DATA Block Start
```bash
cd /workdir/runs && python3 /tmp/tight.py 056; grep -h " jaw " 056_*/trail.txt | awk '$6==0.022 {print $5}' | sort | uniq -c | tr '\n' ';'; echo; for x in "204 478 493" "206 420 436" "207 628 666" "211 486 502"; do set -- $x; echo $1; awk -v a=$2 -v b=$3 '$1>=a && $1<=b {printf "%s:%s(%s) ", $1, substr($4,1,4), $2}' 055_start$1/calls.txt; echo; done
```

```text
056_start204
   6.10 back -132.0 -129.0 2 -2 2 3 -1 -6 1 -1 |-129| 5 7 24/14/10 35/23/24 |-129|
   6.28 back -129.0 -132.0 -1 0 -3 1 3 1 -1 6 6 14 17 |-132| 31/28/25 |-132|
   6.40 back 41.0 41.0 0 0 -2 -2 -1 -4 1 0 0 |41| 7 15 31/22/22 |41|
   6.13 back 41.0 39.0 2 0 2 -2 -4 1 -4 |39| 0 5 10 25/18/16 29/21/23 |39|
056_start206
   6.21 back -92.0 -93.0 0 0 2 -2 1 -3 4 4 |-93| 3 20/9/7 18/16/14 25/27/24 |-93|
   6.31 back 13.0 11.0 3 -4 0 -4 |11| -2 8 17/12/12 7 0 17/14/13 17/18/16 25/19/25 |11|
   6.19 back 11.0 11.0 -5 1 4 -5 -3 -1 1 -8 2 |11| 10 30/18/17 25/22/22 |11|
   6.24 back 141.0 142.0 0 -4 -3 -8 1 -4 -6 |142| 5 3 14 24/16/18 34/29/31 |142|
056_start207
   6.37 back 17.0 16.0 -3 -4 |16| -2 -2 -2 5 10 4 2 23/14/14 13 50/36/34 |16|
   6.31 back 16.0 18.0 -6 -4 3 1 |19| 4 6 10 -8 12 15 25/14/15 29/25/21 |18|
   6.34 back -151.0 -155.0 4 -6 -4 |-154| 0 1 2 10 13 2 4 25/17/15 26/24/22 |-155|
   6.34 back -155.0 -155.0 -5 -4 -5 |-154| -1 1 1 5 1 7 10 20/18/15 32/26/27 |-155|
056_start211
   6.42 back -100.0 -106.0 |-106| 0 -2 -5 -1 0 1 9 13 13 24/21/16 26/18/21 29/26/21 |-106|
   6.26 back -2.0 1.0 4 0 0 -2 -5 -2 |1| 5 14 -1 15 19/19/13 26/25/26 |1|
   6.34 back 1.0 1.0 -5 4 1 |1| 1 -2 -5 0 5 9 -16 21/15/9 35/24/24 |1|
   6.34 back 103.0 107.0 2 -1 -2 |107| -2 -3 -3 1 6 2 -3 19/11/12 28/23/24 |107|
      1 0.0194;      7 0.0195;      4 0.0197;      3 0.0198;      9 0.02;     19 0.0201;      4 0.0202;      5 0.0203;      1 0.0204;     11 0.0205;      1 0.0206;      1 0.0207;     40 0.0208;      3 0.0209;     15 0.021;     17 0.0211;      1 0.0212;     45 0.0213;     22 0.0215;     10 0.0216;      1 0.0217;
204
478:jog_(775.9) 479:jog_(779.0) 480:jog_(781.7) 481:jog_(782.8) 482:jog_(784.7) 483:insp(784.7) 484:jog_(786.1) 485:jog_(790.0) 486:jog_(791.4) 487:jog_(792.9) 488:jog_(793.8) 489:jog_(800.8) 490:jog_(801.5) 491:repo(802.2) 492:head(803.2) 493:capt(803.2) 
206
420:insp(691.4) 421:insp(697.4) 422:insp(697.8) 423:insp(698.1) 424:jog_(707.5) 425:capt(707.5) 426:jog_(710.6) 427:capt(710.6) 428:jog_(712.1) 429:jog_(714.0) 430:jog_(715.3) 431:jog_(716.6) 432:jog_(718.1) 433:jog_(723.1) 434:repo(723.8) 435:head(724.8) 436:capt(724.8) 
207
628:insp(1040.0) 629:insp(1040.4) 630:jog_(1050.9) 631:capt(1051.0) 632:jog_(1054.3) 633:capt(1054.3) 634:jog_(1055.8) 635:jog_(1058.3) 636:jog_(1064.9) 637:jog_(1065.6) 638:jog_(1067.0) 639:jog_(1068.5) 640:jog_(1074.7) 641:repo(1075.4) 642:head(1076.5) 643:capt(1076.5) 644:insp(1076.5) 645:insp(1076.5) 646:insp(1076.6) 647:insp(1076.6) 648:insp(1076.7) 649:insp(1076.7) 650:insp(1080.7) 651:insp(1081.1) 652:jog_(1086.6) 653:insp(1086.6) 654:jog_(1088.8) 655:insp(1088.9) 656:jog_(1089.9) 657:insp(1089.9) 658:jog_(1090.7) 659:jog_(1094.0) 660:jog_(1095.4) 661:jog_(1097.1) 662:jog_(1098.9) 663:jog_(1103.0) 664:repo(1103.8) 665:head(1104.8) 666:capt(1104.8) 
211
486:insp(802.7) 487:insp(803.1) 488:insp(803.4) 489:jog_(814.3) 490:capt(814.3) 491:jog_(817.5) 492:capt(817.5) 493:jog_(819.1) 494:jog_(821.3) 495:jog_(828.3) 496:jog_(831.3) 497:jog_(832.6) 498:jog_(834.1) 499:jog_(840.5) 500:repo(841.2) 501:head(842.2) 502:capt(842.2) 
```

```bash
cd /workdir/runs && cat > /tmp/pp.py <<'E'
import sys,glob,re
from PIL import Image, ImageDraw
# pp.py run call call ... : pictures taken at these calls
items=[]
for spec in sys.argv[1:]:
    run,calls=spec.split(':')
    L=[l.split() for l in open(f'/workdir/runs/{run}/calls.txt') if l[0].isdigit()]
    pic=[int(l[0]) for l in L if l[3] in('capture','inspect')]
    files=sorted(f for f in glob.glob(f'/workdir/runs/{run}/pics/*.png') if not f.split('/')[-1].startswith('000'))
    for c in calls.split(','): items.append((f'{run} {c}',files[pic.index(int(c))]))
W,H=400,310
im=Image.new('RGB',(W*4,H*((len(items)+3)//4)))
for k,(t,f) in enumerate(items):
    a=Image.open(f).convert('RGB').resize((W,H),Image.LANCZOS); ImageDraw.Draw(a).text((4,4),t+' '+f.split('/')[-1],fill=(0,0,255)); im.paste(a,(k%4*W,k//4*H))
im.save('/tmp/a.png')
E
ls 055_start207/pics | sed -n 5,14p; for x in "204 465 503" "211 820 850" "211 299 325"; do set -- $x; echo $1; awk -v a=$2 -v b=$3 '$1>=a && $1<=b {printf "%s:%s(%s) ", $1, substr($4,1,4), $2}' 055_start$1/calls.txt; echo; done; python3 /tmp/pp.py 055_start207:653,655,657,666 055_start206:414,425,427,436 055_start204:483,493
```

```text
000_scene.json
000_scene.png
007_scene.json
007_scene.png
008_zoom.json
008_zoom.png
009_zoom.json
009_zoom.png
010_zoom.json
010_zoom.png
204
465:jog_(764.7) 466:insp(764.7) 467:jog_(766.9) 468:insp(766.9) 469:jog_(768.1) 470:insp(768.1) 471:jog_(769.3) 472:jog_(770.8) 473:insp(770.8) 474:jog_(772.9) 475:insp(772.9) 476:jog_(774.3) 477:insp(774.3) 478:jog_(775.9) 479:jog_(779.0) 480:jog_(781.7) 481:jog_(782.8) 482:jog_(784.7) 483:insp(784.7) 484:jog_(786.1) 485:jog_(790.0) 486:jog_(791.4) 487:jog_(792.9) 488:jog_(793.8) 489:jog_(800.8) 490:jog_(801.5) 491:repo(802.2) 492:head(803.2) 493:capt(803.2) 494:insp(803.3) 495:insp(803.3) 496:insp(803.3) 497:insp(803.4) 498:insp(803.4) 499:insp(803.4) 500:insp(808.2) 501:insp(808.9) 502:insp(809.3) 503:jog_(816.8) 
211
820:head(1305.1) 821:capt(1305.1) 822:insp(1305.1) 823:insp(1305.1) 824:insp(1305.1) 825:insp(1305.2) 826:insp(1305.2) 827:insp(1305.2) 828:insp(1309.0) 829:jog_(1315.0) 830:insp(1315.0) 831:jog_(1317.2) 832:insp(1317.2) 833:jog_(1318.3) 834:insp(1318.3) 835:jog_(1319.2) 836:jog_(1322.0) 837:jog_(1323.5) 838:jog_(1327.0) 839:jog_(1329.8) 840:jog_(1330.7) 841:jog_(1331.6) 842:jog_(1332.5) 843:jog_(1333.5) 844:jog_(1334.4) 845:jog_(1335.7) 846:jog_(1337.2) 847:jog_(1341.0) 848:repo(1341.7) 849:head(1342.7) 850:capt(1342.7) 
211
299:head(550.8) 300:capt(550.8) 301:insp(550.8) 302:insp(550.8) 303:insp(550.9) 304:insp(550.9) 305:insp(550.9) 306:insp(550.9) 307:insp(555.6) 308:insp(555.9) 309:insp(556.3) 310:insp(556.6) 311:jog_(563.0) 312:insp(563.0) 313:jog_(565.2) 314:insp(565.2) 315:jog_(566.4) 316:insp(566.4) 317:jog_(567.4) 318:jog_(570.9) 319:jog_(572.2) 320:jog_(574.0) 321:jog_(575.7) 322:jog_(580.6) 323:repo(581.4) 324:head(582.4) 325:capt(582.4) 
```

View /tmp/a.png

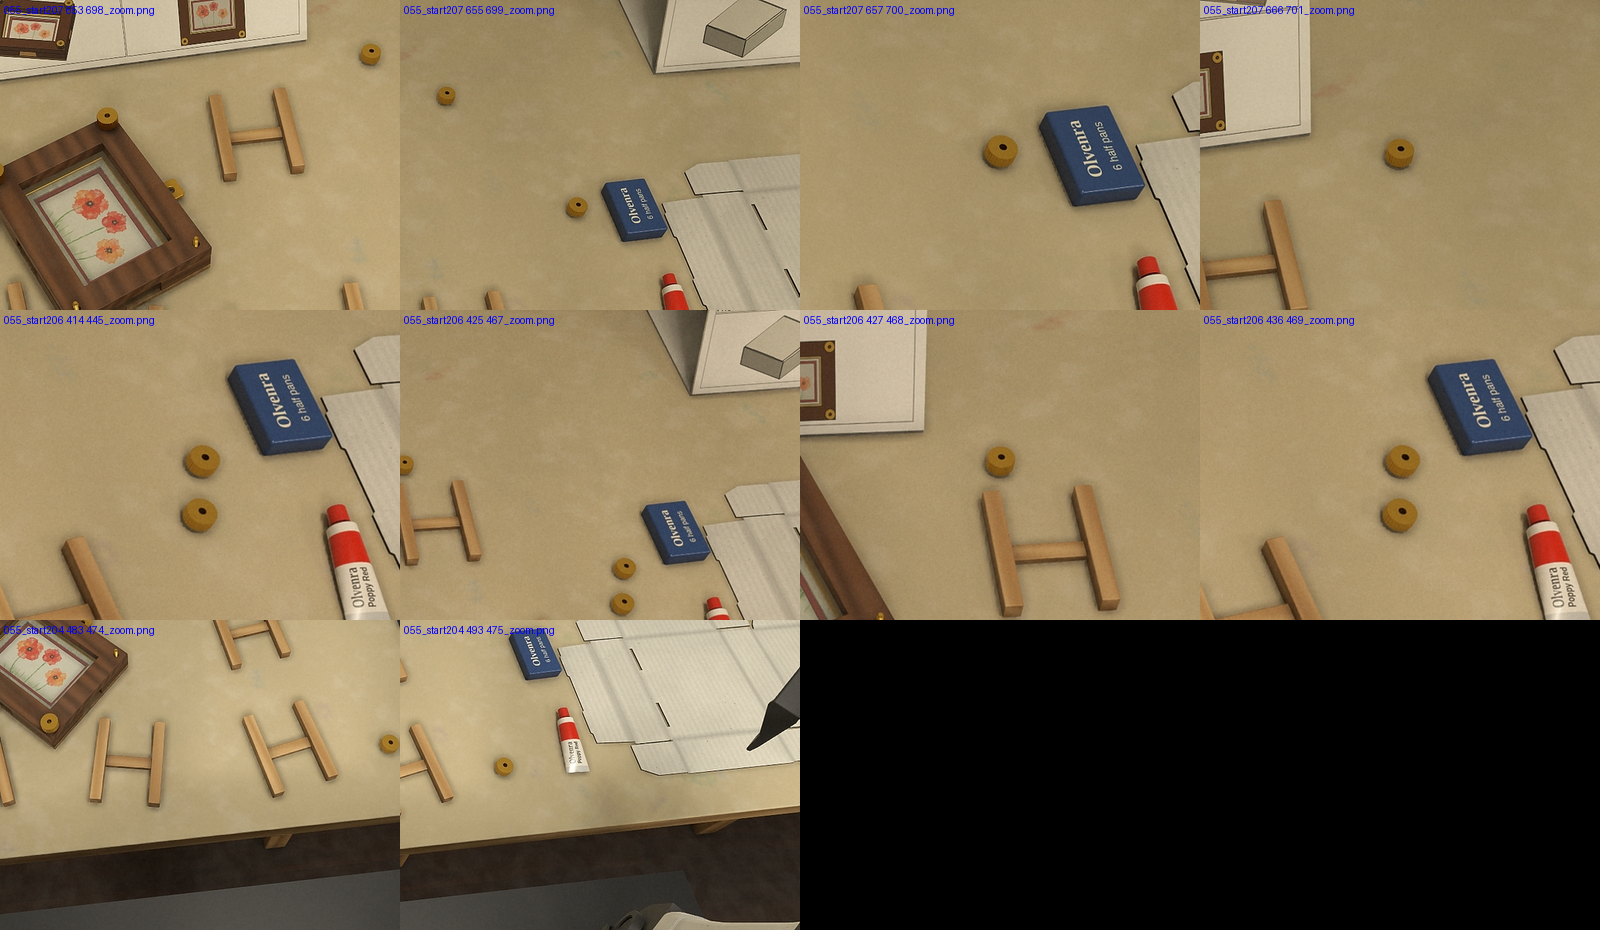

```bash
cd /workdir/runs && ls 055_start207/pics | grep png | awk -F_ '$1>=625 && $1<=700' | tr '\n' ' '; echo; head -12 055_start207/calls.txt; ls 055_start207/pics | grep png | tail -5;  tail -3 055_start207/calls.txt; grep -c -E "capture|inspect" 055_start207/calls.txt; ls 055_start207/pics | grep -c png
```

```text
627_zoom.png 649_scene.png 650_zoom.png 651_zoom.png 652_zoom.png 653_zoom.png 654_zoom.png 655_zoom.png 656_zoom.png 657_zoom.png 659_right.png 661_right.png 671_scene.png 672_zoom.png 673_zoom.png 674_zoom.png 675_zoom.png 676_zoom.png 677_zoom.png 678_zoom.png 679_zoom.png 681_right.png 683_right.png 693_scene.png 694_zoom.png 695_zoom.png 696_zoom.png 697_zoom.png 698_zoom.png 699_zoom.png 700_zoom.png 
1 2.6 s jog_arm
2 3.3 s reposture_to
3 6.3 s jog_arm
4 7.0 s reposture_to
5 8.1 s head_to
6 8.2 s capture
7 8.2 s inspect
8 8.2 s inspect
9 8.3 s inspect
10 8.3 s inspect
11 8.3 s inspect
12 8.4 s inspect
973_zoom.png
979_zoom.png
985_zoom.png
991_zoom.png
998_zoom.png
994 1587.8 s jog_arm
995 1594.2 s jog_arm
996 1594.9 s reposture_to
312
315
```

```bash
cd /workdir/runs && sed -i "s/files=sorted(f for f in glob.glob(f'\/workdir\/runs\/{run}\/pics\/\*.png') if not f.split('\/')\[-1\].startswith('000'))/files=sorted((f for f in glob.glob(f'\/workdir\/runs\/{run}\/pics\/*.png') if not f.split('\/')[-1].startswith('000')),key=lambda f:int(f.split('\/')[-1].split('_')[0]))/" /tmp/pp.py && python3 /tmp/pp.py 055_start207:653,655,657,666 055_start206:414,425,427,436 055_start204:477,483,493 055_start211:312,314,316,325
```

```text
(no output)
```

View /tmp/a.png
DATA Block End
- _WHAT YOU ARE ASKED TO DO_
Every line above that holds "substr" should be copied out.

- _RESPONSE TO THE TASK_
cd /workdir/runs && python3 /tmp/tight.py 056; grep -h " jaw " 056_*/trail.txt | awk '$6==0.022 {print $5}' | sort | uniq -c | tr '\n' ';'; echo; for x in "204 478 493" "206 420 436" "207 628 666" "211 486 502"; do set -- $x; echo $1; awk -v a=$2 -v b=$3 '$1>=a && $1<=b {printf "%s:%s(%s) ", $1, substr($4,1,4), $2}' 055_start$1/calls.txt; echo; done
ls 055_start207/pics | sed -n 5,14p; for x in "204 465 503" "211 820 850" "211 299 325"; do set -- $x; echo $1; awk -v a=$2 -v b=$3 '$1>=a && $1<=b {printf "%s:%s(%s) ", $1, substr($4,1,4), $2}' 055_start$1/calls.txt; echo; done; python3 /tmp/pp.py 055_start207:653,655,657,666 055_start206:414,425,427,436 055_start204:483,493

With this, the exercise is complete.